Authors: Bart Van Laer / Ulrike Kapp / Montserrat Soler-Lopez / Kaja Moczulska / Svante Pääbo / Gordon Leonard / Christoph Mueller-Dieckmann /
Abstract: The availability of genomic data from extinct homini such as Neanderthals has caused a revolution in palaeontology allowing the identification of modern human-specific protein substitutions. ...The availability of genomic data from extinct homini such as Neanderthals has caused a revolution in palaeontology allowing the identification of modern human-specific protein substitutions. Currently, little is known as to how these substitutions alter the proteins on a molecular level. Here, we investigate adenylosuccinate lyase, a conserved enzyme involved in purine metabolism for which several substitutions in the modern human protein (hADSL) have been described to affect intelligence and behaviour.
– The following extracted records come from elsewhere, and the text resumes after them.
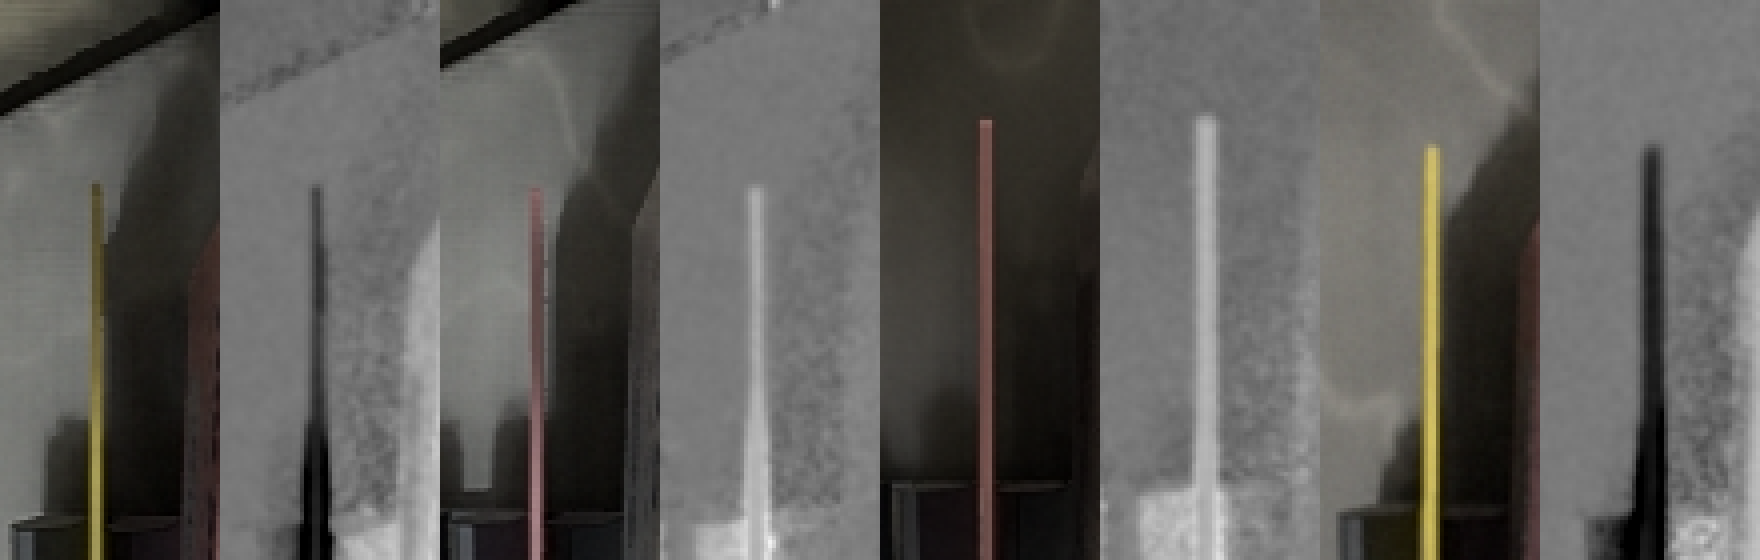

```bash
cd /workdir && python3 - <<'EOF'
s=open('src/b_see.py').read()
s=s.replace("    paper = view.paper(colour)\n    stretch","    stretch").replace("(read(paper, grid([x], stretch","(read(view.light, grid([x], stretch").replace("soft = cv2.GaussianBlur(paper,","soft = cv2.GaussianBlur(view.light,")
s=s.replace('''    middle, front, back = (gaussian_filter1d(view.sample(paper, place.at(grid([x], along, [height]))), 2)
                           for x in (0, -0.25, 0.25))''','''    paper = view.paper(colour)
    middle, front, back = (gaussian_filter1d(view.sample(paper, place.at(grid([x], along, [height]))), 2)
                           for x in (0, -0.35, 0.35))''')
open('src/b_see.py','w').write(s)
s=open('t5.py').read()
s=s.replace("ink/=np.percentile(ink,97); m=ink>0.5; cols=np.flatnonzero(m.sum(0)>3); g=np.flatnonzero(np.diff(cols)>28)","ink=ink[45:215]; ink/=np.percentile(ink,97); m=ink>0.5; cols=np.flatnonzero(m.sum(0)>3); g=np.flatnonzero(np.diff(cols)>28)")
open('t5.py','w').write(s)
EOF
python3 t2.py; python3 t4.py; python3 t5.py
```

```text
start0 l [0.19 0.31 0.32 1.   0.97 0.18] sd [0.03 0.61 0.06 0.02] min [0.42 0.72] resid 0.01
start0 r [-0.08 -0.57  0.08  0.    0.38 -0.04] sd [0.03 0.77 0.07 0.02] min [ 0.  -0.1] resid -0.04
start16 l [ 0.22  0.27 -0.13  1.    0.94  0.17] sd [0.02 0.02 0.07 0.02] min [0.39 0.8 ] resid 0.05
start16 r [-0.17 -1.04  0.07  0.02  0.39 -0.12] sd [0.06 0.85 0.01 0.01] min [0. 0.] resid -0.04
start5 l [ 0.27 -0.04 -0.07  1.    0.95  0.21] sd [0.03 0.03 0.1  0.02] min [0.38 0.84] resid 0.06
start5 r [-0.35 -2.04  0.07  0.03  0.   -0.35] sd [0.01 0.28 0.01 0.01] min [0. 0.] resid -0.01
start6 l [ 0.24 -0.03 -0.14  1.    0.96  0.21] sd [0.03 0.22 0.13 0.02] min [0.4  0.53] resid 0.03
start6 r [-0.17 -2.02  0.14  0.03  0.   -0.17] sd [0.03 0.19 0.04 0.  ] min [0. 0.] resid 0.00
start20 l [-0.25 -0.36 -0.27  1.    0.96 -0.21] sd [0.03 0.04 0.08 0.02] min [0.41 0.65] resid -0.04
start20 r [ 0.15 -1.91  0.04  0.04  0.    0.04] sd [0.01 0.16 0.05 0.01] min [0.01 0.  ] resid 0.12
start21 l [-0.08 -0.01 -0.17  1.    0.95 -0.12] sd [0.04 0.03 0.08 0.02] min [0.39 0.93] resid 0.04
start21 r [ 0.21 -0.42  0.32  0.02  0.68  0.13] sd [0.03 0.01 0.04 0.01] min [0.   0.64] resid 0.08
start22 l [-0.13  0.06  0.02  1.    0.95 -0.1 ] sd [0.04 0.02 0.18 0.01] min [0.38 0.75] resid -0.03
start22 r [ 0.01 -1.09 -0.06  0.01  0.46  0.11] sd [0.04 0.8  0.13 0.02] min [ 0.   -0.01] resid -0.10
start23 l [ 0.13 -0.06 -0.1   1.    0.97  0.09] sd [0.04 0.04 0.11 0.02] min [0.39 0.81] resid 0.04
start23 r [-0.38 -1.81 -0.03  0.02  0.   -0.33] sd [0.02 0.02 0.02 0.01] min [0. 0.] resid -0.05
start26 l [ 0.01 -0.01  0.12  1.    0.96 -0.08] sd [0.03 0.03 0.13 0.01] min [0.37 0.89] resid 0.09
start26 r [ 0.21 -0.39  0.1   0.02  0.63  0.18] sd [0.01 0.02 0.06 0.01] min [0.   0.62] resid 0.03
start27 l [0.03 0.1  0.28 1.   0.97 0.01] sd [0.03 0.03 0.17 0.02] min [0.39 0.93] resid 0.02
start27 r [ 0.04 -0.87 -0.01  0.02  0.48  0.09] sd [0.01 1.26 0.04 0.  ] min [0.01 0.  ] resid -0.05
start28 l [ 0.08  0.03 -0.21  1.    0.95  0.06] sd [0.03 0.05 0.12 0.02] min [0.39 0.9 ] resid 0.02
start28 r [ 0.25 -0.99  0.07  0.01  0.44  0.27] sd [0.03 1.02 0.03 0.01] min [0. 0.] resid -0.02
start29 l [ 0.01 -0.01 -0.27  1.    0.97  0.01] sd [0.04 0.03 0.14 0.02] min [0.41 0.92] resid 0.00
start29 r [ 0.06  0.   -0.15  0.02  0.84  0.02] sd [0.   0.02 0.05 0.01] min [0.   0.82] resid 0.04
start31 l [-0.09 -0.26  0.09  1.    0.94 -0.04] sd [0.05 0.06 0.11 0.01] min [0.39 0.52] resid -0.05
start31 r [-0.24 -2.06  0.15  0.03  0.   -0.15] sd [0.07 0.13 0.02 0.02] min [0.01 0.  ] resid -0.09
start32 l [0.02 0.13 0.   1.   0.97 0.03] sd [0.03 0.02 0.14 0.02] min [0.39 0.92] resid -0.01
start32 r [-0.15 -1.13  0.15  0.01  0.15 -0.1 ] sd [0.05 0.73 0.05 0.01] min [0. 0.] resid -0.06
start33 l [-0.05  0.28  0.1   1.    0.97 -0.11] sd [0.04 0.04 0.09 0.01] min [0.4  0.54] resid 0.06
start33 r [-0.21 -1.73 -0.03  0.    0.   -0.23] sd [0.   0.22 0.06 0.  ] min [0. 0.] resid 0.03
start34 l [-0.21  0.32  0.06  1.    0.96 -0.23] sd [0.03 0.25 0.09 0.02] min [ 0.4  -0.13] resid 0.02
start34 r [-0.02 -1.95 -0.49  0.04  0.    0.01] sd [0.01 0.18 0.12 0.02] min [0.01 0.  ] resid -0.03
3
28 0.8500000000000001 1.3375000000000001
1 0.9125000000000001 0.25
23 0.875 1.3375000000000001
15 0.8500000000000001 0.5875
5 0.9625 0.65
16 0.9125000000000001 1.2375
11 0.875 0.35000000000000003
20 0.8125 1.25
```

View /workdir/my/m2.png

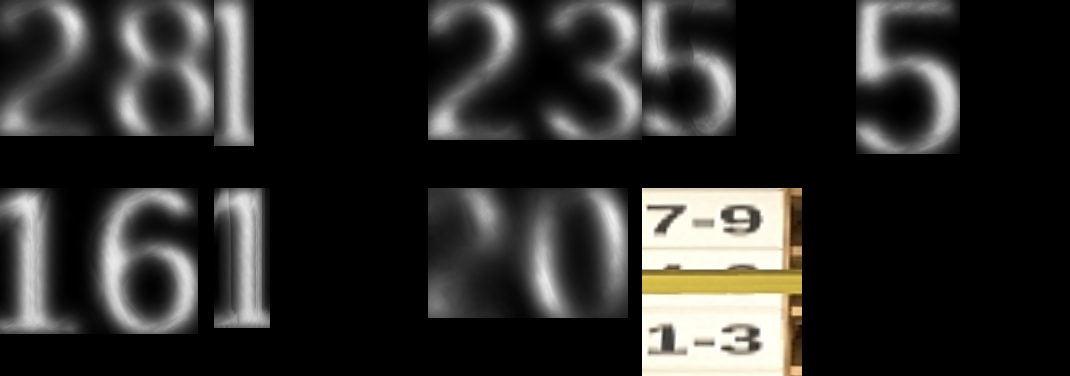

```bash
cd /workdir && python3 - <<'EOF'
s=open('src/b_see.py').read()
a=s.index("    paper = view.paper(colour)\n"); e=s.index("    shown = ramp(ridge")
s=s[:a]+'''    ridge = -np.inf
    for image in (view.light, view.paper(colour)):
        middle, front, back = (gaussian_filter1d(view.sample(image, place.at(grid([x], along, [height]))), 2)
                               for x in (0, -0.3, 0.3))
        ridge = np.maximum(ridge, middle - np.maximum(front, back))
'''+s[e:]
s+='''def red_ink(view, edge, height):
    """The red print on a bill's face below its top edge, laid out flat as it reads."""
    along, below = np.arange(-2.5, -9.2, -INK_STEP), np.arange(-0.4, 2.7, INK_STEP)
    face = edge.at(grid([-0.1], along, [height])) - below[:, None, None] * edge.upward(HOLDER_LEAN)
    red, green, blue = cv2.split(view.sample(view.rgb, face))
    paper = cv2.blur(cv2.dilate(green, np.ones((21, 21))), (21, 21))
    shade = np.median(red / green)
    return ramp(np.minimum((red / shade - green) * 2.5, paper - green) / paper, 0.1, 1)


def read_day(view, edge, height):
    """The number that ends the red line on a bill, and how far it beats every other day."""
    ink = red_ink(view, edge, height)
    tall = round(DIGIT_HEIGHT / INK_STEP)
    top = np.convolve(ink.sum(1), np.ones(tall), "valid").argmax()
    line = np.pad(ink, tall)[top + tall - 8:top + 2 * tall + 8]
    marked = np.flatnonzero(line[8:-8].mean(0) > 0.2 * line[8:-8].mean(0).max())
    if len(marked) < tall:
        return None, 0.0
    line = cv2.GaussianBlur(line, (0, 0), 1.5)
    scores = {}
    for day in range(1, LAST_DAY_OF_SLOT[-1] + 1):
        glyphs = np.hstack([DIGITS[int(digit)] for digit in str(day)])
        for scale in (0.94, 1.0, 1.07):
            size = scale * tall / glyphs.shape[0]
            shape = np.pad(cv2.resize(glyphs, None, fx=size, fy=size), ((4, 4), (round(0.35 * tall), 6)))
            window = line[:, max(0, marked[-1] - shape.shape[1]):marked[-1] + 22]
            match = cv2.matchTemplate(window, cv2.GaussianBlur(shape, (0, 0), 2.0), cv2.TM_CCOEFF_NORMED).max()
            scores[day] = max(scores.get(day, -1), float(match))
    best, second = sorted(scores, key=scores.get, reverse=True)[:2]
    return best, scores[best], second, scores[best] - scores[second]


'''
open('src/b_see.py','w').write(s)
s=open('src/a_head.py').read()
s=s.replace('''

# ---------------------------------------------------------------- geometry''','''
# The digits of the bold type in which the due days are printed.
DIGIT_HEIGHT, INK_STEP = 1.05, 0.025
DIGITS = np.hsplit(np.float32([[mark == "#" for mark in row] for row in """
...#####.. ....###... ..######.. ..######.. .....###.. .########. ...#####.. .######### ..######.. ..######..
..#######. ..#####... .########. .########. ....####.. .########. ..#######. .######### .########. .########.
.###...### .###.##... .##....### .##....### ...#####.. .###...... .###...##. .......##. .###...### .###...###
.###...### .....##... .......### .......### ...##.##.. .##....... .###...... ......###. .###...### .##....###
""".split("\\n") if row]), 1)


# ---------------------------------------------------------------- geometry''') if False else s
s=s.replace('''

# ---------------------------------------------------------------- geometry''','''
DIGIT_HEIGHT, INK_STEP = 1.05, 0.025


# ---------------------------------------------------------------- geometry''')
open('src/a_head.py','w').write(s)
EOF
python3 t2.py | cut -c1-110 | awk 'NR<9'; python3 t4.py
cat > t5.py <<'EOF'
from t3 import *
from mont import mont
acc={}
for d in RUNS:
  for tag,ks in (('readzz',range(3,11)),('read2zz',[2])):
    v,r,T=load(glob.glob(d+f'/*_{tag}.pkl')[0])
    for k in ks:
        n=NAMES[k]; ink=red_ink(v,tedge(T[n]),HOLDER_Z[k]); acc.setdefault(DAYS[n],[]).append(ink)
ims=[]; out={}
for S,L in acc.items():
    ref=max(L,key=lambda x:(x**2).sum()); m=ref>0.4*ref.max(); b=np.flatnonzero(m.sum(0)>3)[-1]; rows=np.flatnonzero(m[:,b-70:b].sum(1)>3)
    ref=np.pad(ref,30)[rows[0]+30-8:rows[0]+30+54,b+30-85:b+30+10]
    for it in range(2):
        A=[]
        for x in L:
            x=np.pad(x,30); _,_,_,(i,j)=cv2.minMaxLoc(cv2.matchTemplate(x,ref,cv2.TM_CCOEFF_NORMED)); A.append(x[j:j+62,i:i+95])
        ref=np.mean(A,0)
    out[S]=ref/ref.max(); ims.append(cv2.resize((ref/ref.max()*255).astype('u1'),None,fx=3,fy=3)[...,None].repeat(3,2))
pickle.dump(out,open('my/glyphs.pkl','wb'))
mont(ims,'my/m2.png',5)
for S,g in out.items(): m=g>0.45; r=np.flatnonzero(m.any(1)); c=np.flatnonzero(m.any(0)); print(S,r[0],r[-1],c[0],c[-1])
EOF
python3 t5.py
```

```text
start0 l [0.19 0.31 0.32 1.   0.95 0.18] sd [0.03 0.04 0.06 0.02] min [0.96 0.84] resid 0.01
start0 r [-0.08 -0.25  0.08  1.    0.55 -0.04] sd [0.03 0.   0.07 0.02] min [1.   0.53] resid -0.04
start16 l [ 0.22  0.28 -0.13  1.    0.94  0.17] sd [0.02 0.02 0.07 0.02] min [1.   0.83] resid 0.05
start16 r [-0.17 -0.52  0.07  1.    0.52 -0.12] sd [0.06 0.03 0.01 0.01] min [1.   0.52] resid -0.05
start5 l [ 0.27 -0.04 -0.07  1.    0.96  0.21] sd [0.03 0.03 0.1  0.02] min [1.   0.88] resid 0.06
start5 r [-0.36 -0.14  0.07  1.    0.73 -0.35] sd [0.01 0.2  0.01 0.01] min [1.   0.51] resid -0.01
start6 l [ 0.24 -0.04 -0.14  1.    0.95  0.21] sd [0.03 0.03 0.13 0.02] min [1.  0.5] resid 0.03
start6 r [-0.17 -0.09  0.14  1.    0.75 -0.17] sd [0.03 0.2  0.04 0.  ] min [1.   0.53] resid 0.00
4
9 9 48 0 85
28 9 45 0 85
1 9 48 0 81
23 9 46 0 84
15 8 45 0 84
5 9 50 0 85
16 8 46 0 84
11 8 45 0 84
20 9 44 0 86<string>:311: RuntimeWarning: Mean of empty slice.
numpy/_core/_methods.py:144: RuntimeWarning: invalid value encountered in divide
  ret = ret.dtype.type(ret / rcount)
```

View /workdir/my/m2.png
During evolution, modern humans acquired a specific substitution (Ala429Val) in ADSL distinguishing it from the ancestral variant present in Neanderthals (nADSL). We show here that despite this conservative substitution being solvent exposed and located distant from the active site, there is a difference in thermal stability, but not enzymology or ligand binding between nADSL and hADSL. Substitutions near residue 429 which do not profoundly affect enzymology were previously reported to cause neurological symptoms in humans. This study also reveals that ADSL undergoes conformational changes during catalysis which, together with the crystal structure of a hitherto undetermined product bound conformation, explains the molecular origin of disease for several modern human ADSL mutants.
Contact author
  • Bart Van Laer (ESRF, European Synchrotron Radiation Facility, Grenoble, France)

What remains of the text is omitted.